Kedua, kelemahan infrastruktur dan sistem informasi antara negara berkembang dan negara maju.[7] Walaupun era globalisasi yang dalam dekade belakangan ini kerap digembar-gemborkan dengan jargon “Global village’[8] dimana akses untuk memperoleh informasi dan koneksi dari belahan bumi manapun menjadi semakin mudah, kendala-kendala untuk memperoleh informasi sepertinya masih menghantui negara-negara berkembang. Lemahnya infrastruktur dan sistem informasi menyebabkan masyarakat tidak dapat memperoleh informasi tepat waktu. Mungkin sebagai contoh Indonesia sebagai negara berkembang.[9] Walaupun untuk di kota-kota besar seperti Jakarta , Bandung, Jogja, dan kota-kota lainnya akses informasi sangat mudah diperoleh, akan tetapi kenyatan sebaliknya masih terjadi di wilayah wilayah terpencil atau yang berada sangat jauh jaraknya dari pusat pemerintahan atau pusat kota. Contoh nyata adalah masyarakat yang tinggal di daerah perbatasan antara Malaysia dan Kalimantan Barat. Keadaan yang terpencil minimnya sarana penyedia informasi, membuat masyarakat di daerah ini memiliki pengetahuan tentang perkembangan dalam negeri yang minim dan ironisnya mereka bahkan memiliki akses informasi yang jauh lebih mudah tentang keadaan Malaysia karena media informasi Malaysia sangat mudah diakses di daerah ini.[10] Menkominfo Tifatul Sembiring mencoba menerapkan program Desa Informasi di daerah ini sebagai upaya untuk mengatasi kesenjangan informasi yang menjadi ancaman bagi perasaan integritas masyarakat disana dengan negara Indonesia.[11] Upaya yang sama juga dilakukan oleh KPI (Komisi Penyiaran Indonesia di wilayah Kaltim yang berbatasan langsung dengan Malaysia.[12]
Hal ini juga diikuti dengan adanya digital gap atau digital devide (kesenjangan dalam perolehan akses dan penggunaan dunia digital/internet)[13] yang merupakan kesenjangan penggunaan teknologi seperti internet dalam pemenuhan kebutuhan akan informasi di negara-negara berkembang, khususnya negara-negara seperti Afrika. Bahkan ketimpangan informasi ini diibaratkan seperti Gran Canyon, yang berarti memiliki perbedaan yang sangat signifikan. Hanya 4% warga Afrika yang memiliki akses internet dan harus membayar sebesar $ 250- $300 untuk koneksi internet yang sangat lambat.[14] Walaupun berbeagai usaha peningkatan teknologi telah diupayakan oleh UN dan World Bank, akan tetapi fenomena digital gap di Afrika ini masih menjadi krusial. Hal ini tentunya menghambat masyarakat negara berkembang seperti Afrika untuk memenuhi haknya dalam memperoleh informasi. Padahal, hak tersebut adalah hak fundamental dalam deklarasi UN no.19.[15]

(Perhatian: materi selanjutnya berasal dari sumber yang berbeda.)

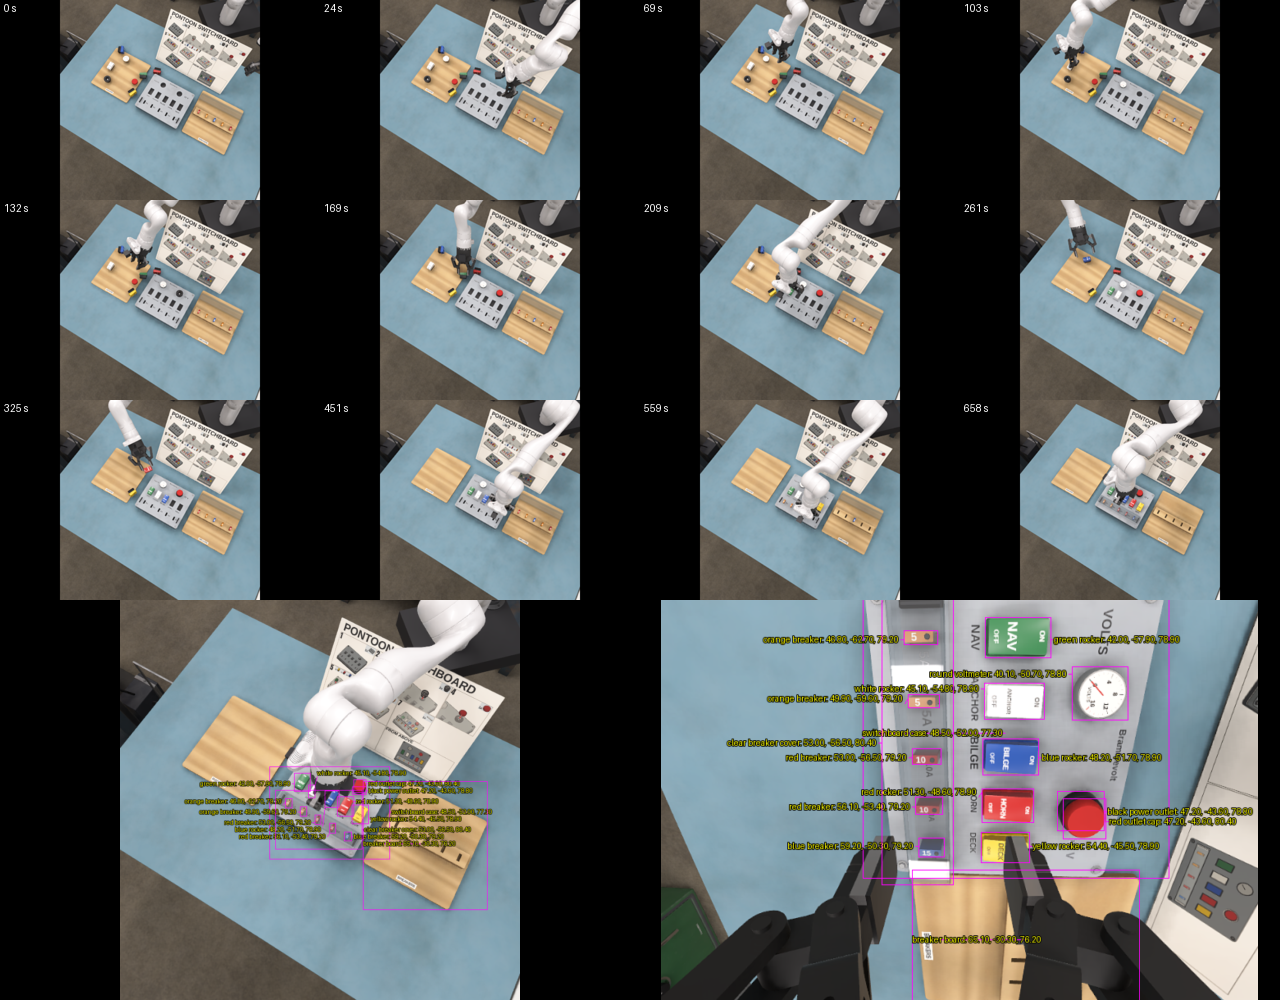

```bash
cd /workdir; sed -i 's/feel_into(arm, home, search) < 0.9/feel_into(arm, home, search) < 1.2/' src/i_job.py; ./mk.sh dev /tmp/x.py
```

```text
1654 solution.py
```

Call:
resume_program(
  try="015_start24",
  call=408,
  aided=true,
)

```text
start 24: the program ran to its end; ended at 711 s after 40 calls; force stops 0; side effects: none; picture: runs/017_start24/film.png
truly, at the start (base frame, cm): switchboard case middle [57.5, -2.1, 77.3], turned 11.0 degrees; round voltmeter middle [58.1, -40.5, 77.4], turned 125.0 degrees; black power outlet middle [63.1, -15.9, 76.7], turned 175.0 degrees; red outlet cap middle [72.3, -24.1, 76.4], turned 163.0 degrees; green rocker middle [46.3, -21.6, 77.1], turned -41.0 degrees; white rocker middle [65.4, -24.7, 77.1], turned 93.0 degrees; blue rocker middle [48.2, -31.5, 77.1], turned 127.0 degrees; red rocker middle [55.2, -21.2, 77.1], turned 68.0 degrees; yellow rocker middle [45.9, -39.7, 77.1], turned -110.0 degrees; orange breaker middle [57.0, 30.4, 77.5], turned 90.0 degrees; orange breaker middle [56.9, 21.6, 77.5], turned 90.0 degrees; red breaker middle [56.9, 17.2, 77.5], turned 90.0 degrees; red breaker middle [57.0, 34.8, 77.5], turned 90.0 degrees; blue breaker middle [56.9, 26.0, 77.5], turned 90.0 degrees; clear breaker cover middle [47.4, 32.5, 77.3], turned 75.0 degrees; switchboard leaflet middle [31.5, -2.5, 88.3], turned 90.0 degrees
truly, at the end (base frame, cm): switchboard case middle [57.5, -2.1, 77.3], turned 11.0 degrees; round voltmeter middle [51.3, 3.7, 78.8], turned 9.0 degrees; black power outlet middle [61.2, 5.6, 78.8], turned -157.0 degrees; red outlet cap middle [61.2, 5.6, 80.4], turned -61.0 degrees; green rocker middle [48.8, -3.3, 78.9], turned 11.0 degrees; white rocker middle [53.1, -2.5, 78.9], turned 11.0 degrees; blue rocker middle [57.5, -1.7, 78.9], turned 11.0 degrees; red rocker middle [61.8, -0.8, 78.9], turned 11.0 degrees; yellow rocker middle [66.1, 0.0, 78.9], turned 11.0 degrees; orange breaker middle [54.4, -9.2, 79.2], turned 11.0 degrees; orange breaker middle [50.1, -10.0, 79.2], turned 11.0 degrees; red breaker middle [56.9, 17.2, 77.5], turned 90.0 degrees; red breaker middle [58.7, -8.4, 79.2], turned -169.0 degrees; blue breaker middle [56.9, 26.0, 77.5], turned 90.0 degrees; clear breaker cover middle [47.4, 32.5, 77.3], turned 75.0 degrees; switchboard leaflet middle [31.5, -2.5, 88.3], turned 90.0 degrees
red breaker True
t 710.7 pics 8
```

Muatan kepentingan krn media membentuk opini public
Ketiga, adanya muatan kepentingan yang menunggangi media massa untuk membentuk opini publik. Memang, media massa sangat berperan dalam pembentukan opini publik melalui informasi, spekulasi, dan analisis yan disampaikannya kepada masyarakat. Beberapa media pers yang ditunggangi oleh kepentingan sang pemilik menyebabkan perbedaan informasi atau posi pemberitaan yang berbeda pula dengan media pers lainnya. Karena menyadari perannya yang sangat signifikan dalam mempengaruhi pandangan dan pola pikir masyarakat, media massa kerap dijadikan sebagai alat bagi golongan tertentu yang sarat dengan kepentingan, khususnya kepentingan politis dan ekonomi. Contoh nyata adalah perbedaan antara CNN, Foxnews, dan Aljzeera dalam mempublikasikan berita maupun data temuan keduanya. Dalam meliput invasi AS ke Irak dan menyajikan data korban, kedua jaringan pemberitaan tersebut memiliki perbedaan data yang cukup kontras.[16] Hal ini kemudian dianulir sebagai bentuk perbedaan kepentingan antara barat dan timur.
Tidak hanya itu, media di Indonesia seperti Metro TV dan TV One cenderung melontarkan berita-berita yang kritis terhadap pemerintahan saat ini. Kedua media yang dimiliki oleh dua orang yang berpengaruh ini juga memiliki perbedaan pola pemberitaan yang kentara. Hal ini kemudian dikeluhkan oleh masyarakat dan meminta KPI untuk menindaklanjuti perihal neutralitas kedua media.[17] Dalam kasus Gayus Tambunan, Metro TV sangat gencar memberitakan perkembangan kasus di setiap hari. Sedangkan, bila anda membuka saluran TV One, hampir sepi dari kasus Gayus. Hal ini menunjukkan adanya pola pemberitaan yang proposinya berbeda antara satu media dengan media yang lain sehingga membuat masyarakat kesulitan dalam memperoleh informasi yang objektif. Ini menunjukkan adanya ketimpangan informasi yang dikhawatirkan dapat merangkai dan menuntun pola pikir masyarakat menjadi seusai dengan kepentingan-kepentingan pihak tertentu. Padahal, seharusnya media dapat mendidik masyarakat secara objektif dengan informasi yang proporsional.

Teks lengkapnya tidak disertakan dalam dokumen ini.